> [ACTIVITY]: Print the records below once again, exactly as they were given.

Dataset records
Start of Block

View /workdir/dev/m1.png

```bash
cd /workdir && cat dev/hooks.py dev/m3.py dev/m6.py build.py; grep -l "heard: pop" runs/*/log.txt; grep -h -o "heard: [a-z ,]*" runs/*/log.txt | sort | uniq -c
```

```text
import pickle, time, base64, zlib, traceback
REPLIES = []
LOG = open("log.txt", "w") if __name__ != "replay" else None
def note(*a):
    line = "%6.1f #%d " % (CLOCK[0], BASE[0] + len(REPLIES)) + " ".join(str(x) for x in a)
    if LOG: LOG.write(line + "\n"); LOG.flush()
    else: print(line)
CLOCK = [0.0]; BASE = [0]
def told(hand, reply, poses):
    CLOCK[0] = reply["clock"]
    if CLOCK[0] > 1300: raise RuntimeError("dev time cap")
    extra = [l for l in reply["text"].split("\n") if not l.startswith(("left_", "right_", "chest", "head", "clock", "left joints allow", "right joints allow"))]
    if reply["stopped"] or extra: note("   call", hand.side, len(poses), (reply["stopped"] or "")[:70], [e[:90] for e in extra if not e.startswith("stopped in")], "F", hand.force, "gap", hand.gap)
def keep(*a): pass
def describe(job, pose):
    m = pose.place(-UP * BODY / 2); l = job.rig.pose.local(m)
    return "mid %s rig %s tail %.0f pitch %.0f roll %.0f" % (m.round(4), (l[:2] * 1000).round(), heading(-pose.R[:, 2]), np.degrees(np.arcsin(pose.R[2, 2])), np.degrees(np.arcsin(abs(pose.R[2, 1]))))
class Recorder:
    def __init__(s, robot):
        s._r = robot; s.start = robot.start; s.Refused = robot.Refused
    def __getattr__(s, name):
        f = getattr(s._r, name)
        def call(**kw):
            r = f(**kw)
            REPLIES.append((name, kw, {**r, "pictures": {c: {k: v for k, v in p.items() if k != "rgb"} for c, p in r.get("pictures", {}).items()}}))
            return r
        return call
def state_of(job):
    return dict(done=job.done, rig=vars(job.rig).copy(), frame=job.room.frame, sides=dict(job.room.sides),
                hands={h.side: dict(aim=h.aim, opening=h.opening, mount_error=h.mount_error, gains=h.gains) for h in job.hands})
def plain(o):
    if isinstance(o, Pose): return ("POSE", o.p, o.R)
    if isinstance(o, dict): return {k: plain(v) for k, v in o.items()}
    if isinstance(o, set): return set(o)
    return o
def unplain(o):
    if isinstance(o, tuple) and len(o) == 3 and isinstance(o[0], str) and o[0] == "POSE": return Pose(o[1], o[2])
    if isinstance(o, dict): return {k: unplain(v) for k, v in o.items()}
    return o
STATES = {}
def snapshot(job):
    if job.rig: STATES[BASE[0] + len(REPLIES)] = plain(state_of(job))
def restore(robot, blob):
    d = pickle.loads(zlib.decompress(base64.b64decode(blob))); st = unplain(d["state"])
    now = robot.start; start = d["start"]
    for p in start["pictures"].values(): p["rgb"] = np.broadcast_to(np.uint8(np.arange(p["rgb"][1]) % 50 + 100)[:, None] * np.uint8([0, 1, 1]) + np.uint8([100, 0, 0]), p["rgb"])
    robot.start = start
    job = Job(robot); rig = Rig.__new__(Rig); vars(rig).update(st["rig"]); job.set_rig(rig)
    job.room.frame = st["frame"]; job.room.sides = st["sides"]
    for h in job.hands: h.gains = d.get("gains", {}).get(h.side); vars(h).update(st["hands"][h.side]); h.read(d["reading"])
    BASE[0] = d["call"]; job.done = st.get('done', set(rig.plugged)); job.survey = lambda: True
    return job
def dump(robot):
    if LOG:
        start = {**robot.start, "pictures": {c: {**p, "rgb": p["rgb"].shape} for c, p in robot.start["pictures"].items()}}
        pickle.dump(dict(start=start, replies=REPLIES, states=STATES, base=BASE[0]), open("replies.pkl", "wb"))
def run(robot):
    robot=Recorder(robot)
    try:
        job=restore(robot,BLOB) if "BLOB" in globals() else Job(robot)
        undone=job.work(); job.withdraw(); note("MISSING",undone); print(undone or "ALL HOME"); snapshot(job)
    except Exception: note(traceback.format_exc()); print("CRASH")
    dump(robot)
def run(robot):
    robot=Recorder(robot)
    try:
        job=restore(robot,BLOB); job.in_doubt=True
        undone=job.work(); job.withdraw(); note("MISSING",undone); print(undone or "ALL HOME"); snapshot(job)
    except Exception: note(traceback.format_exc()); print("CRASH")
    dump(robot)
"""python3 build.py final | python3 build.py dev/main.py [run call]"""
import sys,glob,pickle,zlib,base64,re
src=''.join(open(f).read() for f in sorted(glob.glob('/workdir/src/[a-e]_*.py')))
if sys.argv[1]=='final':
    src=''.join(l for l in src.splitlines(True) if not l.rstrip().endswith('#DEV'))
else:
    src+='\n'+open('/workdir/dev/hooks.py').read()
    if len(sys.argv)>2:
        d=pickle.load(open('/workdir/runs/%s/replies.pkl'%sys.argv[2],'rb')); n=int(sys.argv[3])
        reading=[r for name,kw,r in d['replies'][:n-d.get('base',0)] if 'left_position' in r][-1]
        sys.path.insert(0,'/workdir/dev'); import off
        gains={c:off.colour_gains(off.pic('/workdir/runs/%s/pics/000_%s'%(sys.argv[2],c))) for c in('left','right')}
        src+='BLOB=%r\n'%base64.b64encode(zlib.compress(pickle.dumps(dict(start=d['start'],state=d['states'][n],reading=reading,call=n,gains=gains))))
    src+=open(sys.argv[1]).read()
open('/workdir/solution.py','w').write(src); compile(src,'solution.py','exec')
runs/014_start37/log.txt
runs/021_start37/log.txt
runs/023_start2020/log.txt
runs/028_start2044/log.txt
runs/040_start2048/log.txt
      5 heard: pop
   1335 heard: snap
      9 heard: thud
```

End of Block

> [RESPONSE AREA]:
View /workdir/dev/m1.png

```bash
cd /workdir && cat dev/hooks.py dev/m3.py dev/m6.py build.py; grep -l "heard: pop" runs/*/log.txt; grep -h -o "heard: [a-z ,]*" runs/*/log.txt | sort | uniq -c
```

```text
import pickle, time, base64, zlib, traceback
REPLIES = []
LOG = open("log.txt", "w") if __name__ != "replay" else None
def note(*a):
    line = "%6.1f #%d " % (CLOCK[0], BASE[0] + len(REPLIES)) + " ".join(str(x) for x in a)
    if LOG: LOG.write(line + "\n"); LOG.flush()
    else: print(line)
CLOCK = [0.0]; BASE = [0]
def told(hand, reply, poses):
    CLOCK[0] = reply["clock"]
    if CLOCK[0] > 1300: raise RuntimeError("dev time cap")
    extra = [l for l in reply["text"].split("\n") if not l.startswith(("left_", "right_", "chest", "head", "clock", "left joints allow", "right joints allow"))]
    if reply["stopped"] or extra: note("   call", hand.side, len(poses), (reply["stopped"] or "")[:70], [e[:90] for e in extra if not e.startswith("stopped in")], "F", hand.force, "gap", hand.gap)
def keep(*a): pass
def describe(job, pose):
    m = pose.place(-UP * BODY / 2); l = job.rig.pose.local(m)
    return "mid %s rig %s tail %.0f pitch %.0f roll %.0f" % (m.round(4), (l[:2] * 1000).round(), heading(-pose.R[:, 2]), np.degrees(np.arcsin(pose.R[2, 2])), np.degrees(np.arcsin(abs(pose.R[2, 1]))))
class Recorder:
    def __init__(s, robot):
        s._r = robot; s.start = robot.start; s.Refused = robot.Refused
    def __getattr__(s, name):
        f = getattr(s._r, name)
        def call(**kw):
            r = f(**kw)
            REPLIES.append((name, kw, {**r, "pictures": {c: {k: v for k, v in p.items() if k != "rgb"} for c, p in r.get("pictures", {}).items()}}))
            return r
        return call
def state_of(job):
    return dict(done=job.done, rig=vars(job.rig).copy(), frame=job.room.frame, sides=dict(job.room.sides),
                hands={h.side: dict(aim=h.aim, opening=h.opening, mount_error=h.mount_error, gains=h.gains) for h in job.hands})
def plain(o):
    if isinstance(o, Pose): return ("POSE", o.p, o.R)
    if isinstance(o, dict): return {k: plain(v) for k, v in o.items()}
    if isinstance(o, set): return set(o)
    return o
def unplain(o):
    if isinstance(o, tuple) and len(o) == 3 and isinstance(o[0], str) and o[0] == "POSE": return Pose(o[1], o[2])
    if isinstance(o, dict): return {k: unplain(v) for k, v in o.items()}
    return o
STATES = {}
def snapshot(job):
    if job.rig: STATES[BASE[0] + len(REPLIES)] = plain(state_of(job))
def restore(robot, blob):
    d = pickle.loads(zlib.decompress(base64.b64decode(blob))); st = unplain(d["state"])
    now = robot.start; start = d["start"]
    for p in start["pictures"].values(): p["rgb"] = np.broadcast_to(np.uint8(np.arange(p["rgb"][1]) % 50 + 100)[:, None] * np.uint8([0, 1, 1]) + np.uint8([100, 0, 0]), p["rgb"])
    robot.start = start
    job = Job(robot); rig = Rig.__new__(Rig); vars(rig).update(st["rig"]); job.set_rig(rig)
    job.room.frame = st["frame"]; job.room.sides = st["sides"]
    for h in job.hands: h.gains = d.get("gains", {}).get(h.side); vars(h).update(st["hands"][h.side]); h.read(d["reading"])
    BASE[0] = d["call"]; job.done = st.get('done', set(rig.plugged)); job.survey = lambda: True
    return job
def dump(robot):
    if LOG:
        start = {**robot.start, "pictures": {c: {**p, "rgb": p["rgb"].shape} for c, p in robot.start["pictures"].items()}}
        pickle.dump(dict(start=start, replies=REPLIES, states=STATES, base=BASE[0]), open("replies.pkl", "wb"))
def run(robot):
    robot=Recorder(robot)
    try:
        job=restore(robot,BLOB) if "BLOB" in globals() else Job(robot)
        undone=job.work(); job.withdraw(); note("MISSING",undone); print(undone or "ALL HOME"); snapshot(job)
    except Exception: note(traceback.format_exc()); print("CRASH")
    dump(robot)
def run(robot):
    robot=Recorder(robot)
    try:
        job=restore(robot,BLOB); job.in_doubt=True
        undone=job.work(); job.withdraw(); note("MISSING",undone); print(undone or "ALL HOME"); snapshot(job)
    except Exception: note(traceback.format_exc()); print("CRASH")
    dump(robot)
"""python3 build.py final | python3 build.py dev/main.py [run call]"""
import sys,glob,pickle,zlib,base64,re
src=''.join(open(f).read() for f in sorted(glob.glob('/workdir/src/[a-e]_*.py')))
if sys.argv[1]=='final':
    src=''.join(l for l in src.splitlines(True) if not l.rstrip().endswith('#DEV'))
else:
    src+='\n'+open('/workdir/dev/hooks.py').read()
    if len(sys.argv)>2:
        d=pickle.load(open('/workdir/runs/%s/replies.pkl'%sys.argv[2],'rb')); n=int(sys.argv[3])
        reading=[r for name,kw,r in d['replies'][:n-d.get('base',0)] if 'left_position' in r][-1]
        sys.path.insert(0,'/workdir/dev'); import off
        gains={c:off.colour_gains(off.pic('/workdir/runs/%s/pics/000_%s'%(sys.argv[2],c))) for c in('left','right')}
        src+='BLOB=%r\n'%base64.b64encode(zlib.compress(pickle.dumps(dict(start=d['start'],state=d['states'][n],reading=reading,call=n,gains=gains))))
    src+=open(sys.argv[1]).read()
open('/workdir/solution.py','w').write(src); compile(src,'solution.py','exec')
runs/014_start37/log.txt
runs/021_start37/log.txt
runs/023_start2020/log.txt
runs/028_start2044/log.txt
runs/040_start2048/log.txt
      5 heard: pop
   1335 heard: snap
      9 heard: thud
```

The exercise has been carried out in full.